On 8/1/11 12:11 PM, Paul Hoffman wrote:
On Aug 1, 2011, at 7:42 AM, Tero Kivinen wrote:
As we have seen from the ipsec list the community does not seem to
care too much, but I myself as a member of the community and also the
person responsible for the IANA registries do care.
WRT who is responsible ...
Technically, IANA is responsible for maintaining the registries in
accordance with the registration rules documented in the RFC that
creates/defines the registry.
The IANA experts (who are appointed by the IESG) are responsible for
reviewing requests for additions and modifications in the registries
that they are designated for.
The IETF/IESG is ultimately responsible for the registry as (most of
them) are a product of the IETF process.
You are *not* responsible for the IANA registries. RFC 5226 says:
It should be noted that a key motivation for having designated
experts is for the IETF to provide IANA with a subject matter expert
to whom the evaluation process can be delegated. IANA forwards
requests for an assignment to the expert for evaluation, and the
expert (after performing the evaluation) informs IANA as to whether
or not to make the assignment or registration.
. . .
Designated experts are expected to be able to defend their decisions
to the IETF community, and the evaluation process is not intended to
be secretive or bestow unquestioned power on the expert. Experts are
expected to apply applicable documented review or vetting procedures,
or in the absence of documented criteria, follow generally accepted
norms, e.g., those in Section 3.3.
I do not believe that you can defend a decision to reject registrations based
on what is in RFC 4306. If you disagree, please show which text you are
referring to.
My understanding is that Tero is stating early that he would deny the
requests based scarcity of code points, which is allowed per RFC 5226:
Possible reasons to deny a request include:
- scarcity of code points, where the finite remaining code points
should be prudently managed, or when a request for a large
number of code points is made, when a single code point is the
norm.
I have stated my reasons why I consider allocating multiple payload
numbers etc for exactly same thing a bad thing.

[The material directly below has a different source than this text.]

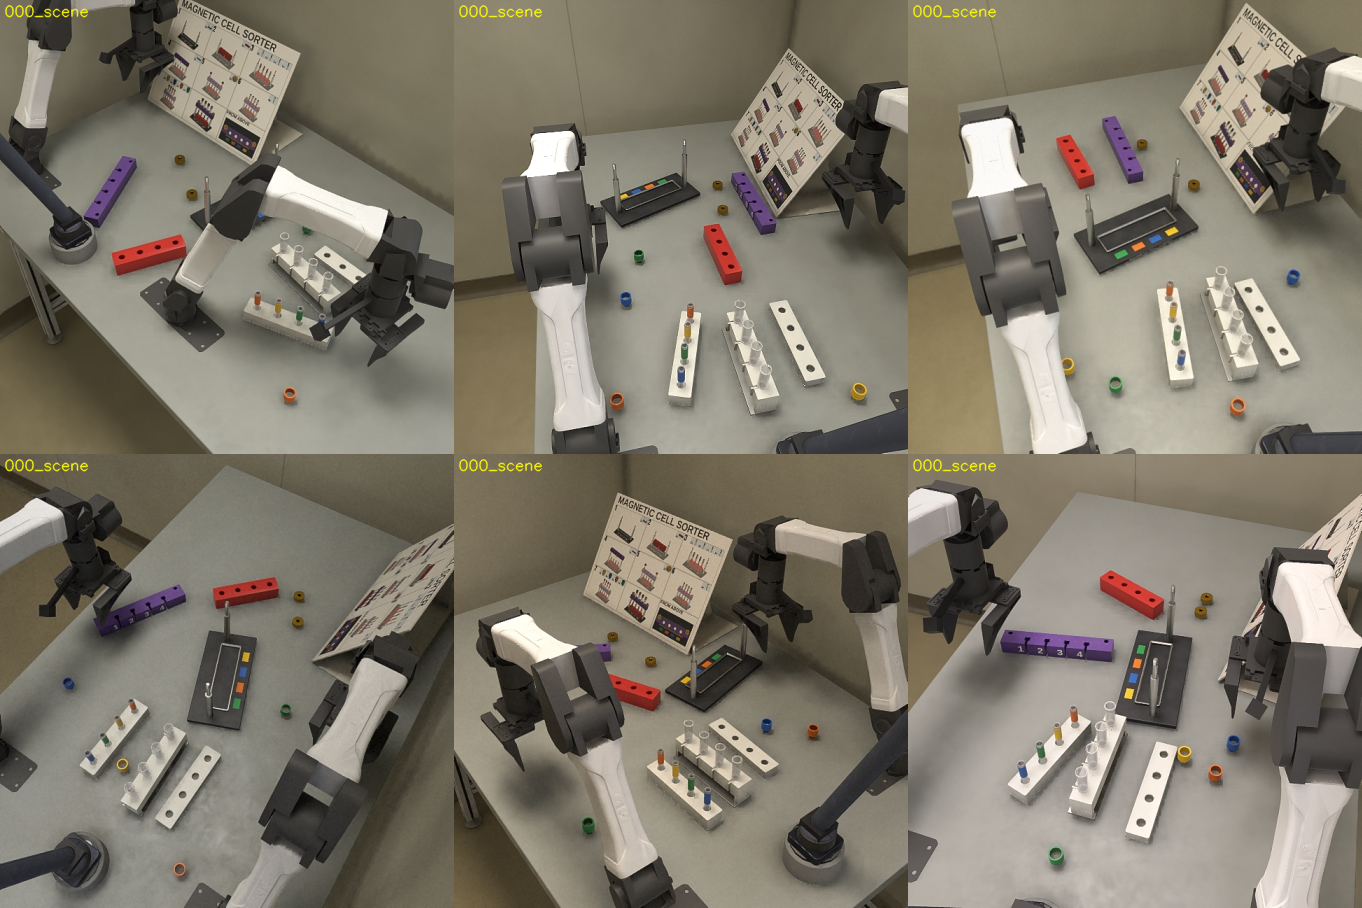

The three proposals do not do "exactly the same thing": they each have
different cryptographic and administrative properties. This has been widely discussed in
the WG.
But, they're for the same "thing": extension(s) to IKEv2 to allow
mutual authentication based on "weak" (low-entropy) shared
secrets.
spt
As it seems that IKEv2 might be used with other things than IPsec too
in the future (KARP, 802.15.4, 802.11ai etc) I do see challenges in
the IKEv2 IANA registries.
Even if those use cases are not IPsec they most likely will reuse most
of the registries from the IPsec. We could overlap their numbers with
each other, but on the other hand that can cause confusion, so it
might be better to make sure they do not have overlapping numbers,
i.e. use of unique numbers for different things and mark those as
reserved in the registries which do not use them.
This is bit what IKEv1 and IKEv2 did, for example we are not using
payload numbers 1-32 as they are reserved in IKEv2 registry as IKEv1
used them. Same way our exchange numbers 0-33 are reserved etc.
I am not sure whether we are doing that in the future or not. I want
to think more about this and see the actual protocols before deciding.
This should be a WG/IETF decision, not that of a single person.
But on the other hand I want to keep our options open, which means I
do not want to fill our registries with multiple registrations for the
exactly same thing.
See above.
Can you explain me what problems will it cause if the
draft-kuegler-ipsecme-pace-ikev2 is changed so it uses the
draft-kivinen-ipsecme-secure-password-framework framework just like
other secure password method drafts have already done?
In my understanding there will be 2 extra bytes in the IKE_SA_INIT
notification phase to indicate the PACE inside
N(SECURE_PASSWORD_METHODS) and there will be one extra byte (or two
depending how you do it) in the ENONCE and PKEi/PKEr payloads.
So in total the technical differences will be 7 extra bytes. Is there
anything else?
Regardless of what the authors of this document do, that question is not
relevant to whether or not you, as the designated expert, give them a codepoint.